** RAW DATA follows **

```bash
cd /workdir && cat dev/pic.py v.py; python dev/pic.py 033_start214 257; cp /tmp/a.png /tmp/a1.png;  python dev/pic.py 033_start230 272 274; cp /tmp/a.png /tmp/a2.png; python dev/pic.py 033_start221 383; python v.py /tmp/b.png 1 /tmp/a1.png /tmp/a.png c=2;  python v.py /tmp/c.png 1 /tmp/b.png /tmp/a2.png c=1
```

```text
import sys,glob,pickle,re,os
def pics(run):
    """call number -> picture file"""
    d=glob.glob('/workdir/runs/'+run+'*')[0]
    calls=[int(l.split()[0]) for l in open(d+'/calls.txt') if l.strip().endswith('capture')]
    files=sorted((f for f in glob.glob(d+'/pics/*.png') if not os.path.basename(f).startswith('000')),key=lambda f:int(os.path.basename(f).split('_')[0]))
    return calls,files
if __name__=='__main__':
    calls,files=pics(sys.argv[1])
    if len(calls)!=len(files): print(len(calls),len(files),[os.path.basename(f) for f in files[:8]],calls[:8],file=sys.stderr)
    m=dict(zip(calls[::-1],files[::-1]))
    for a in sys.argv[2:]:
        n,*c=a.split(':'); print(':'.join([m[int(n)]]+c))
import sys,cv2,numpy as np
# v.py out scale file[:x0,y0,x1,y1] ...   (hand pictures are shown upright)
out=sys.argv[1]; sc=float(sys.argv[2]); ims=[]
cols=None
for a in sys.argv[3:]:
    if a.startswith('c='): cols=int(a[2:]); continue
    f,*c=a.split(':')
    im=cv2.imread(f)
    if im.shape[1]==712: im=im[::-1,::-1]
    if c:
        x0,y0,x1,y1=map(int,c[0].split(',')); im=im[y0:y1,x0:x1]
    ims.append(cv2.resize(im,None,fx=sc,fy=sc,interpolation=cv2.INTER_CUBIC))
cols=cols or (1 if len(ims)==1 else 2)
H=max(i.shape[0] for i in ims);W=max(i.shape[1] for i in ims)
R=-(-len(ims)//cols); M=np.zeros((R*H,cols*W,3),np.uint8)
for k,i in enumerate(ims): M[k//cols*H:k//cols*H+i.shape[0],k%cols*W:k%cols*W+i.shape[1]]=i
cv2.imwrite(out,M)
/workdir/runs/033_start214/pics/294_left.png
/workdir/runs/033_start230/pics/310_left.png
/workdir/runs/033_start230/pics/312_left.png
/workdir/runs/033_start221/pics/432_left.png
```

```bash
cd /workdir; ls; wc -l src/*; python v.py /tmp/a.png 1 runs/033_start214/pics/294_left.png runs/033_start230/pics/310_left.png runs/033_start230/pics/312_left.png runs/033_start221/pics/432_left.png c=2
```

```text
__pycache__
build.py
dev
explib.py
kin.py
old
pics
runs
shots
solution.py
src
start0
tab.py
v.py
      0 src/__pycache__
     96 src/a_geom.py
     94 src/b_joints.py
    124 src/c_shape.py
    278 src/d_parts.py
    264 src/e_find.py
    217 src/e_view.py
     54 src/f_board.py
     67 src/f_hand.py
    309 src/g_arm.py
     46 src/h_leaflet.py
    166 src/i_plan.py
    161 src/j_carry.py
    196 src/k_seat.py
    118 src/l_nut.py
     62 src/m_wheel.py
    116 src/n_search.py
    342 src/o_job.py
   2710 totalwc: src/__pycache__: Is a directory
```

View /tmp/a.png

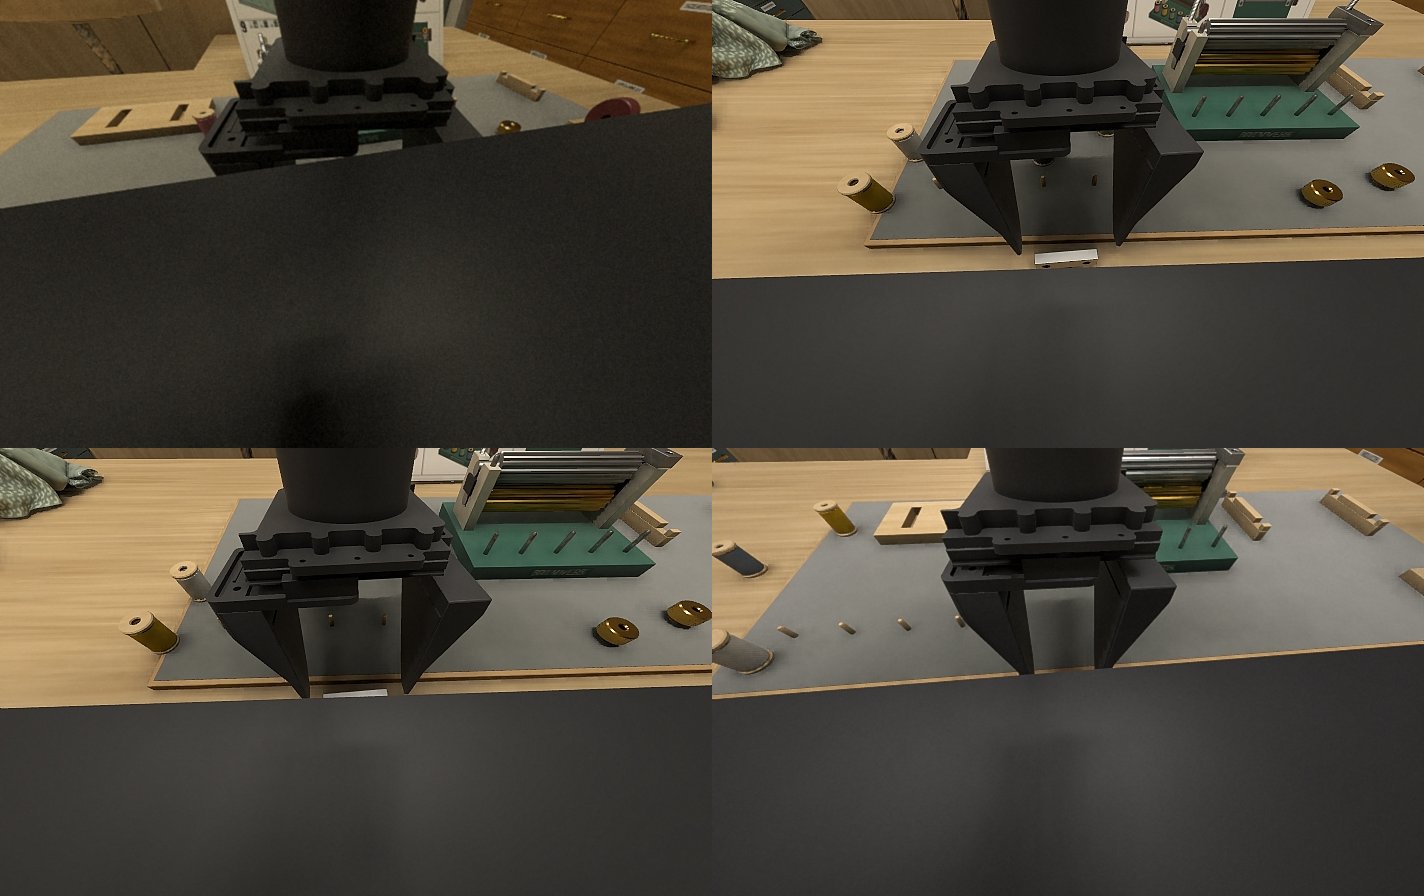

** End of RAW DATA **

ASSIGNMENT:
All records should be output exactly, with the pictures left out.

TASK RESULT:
```bash
cd /workdir && cat dev/pic.py v.py; python dev/pic.py 033_start214 257; cp /tmp/a.png /tmp/a1.png;  python dev/pic.py 033_start230 272 274; cp /tmp/a.png /tmp/a2.png; python dev/pic.py 033_start221 383; python v.py /tmp/b.png 1 /tmp/a1.png /tmp/a.png c=2;  python v.py /tmp/c.png 1 /tmp/b.png /tmp/a2.png c=1
```

```text
import sys,glob,pickle,re,os
def pics(run):
    """call number -> picture file"""
    d=glob.glob('/workdir/runs/'+run+'*')[0]
    calls=[int(l.split()[0]) for l in open(d+'/calls.txt') if l.strip().endswith('capture')]
    files=sorted((f for f in glob.glob(d+'/pics/*.png') if not os.path.basename(f).startswith('000')),key=lambda f:int(os.path.basename(f).split('_')[0]))
    return calls,files
if __name__=='__main__':
    calls,files=pics(sys.argv[1])
    if len(calls)!=len(files): print(len(calls),len(files),[os.path.basename(f) for f in files[:8]],calls[:8],file=sys.stderr)
    m=dict(zip(calls[::-1],files[::-1]))
    for a in sys.argv[2:]:
        n,*c=a.split(':'); print(':'.join([m[int(n)]]+c))
import sys,cv2,numpy as np
# v.py out scale file[:x0,y0,x1,y1] ...   (hand pictures are shown upright)
out=sys.argv[1]; sc=float(sys.argv[2]); ims=[]
cols=None
for a in sys.argv[3:]:
    if a.startswith('c='): cols=int(a[2:]); continue
    f,*c=a.split(':')
    im=cv2.imread(f)
    if im.shape[1]==712: im=im[::-1,::-1]
    if c:
        x0,y0,x1,y1=map(int,c[0].split(',')); im=im[y0:y1,x0:x1]
    ims.append(cv2.resize(im,None,fx=sc,fy=sc,interpolation=cv2.INTER_CUBIC))
cols=cols or (1 if len(ims)==1 else 2)
H=max(i.shape[0] for i in ims);W=max(i.shape[1] for i in ims)
R=-(-len(ims)//cols); M=np.zeros((R*H,cols*W,3),np.uint8)
for k,i in enumerate(ims): M[k//cols*H:k//cols*H+i.shape[0],k%cols*W:k%cols*W+i.shape[1]]=i
cv2.imwrite(out,M)
/workdir/runs/033_start214/pics/294_left.png
/workdir/runs/033_start230/pics/310_left.png
/workdir/runs/033_start230/pics/312_left.png
/workdir/runs/033_start221/pics/432_left.png
```

```bash
cd /workdir; ls; wc -l src/*; python v.py /tmp/a.png 1 runs/033_start214/pics/294_left.png runs/033_start230/pics/310_left.png runs/033_start230/pics/312_left.png runs/033_start221/pics/432_left.png c=2
```

```text
__pycache__
build.py
dev
explib.py
kin.py
old
pics
runs
shots
solution.py
src
start0
tab.py
v.py
      0 src/__pycache__
     96 src/a_geom.py
     94 src/b_joints.py
    124 src/c_shape.py
    278 src/d_parts.py
    264 src/e_find.py
    217 src/e_view.py
     54 src/f_board.py
     67 src/f_hand.py
    309 src/g_arm.py
     46 src/h_leaflet.py
    166 src/i_plan.py
    161 src/j_carry.py
    196 src/k_seat.py
    118 src/l_nut.py
     62 src/m_wheel.py
    116 src/n_search.py
    342 src/o_job.py
   2710 totalwc: src/__pycache__: Is a directory
```

View /tmp/a.png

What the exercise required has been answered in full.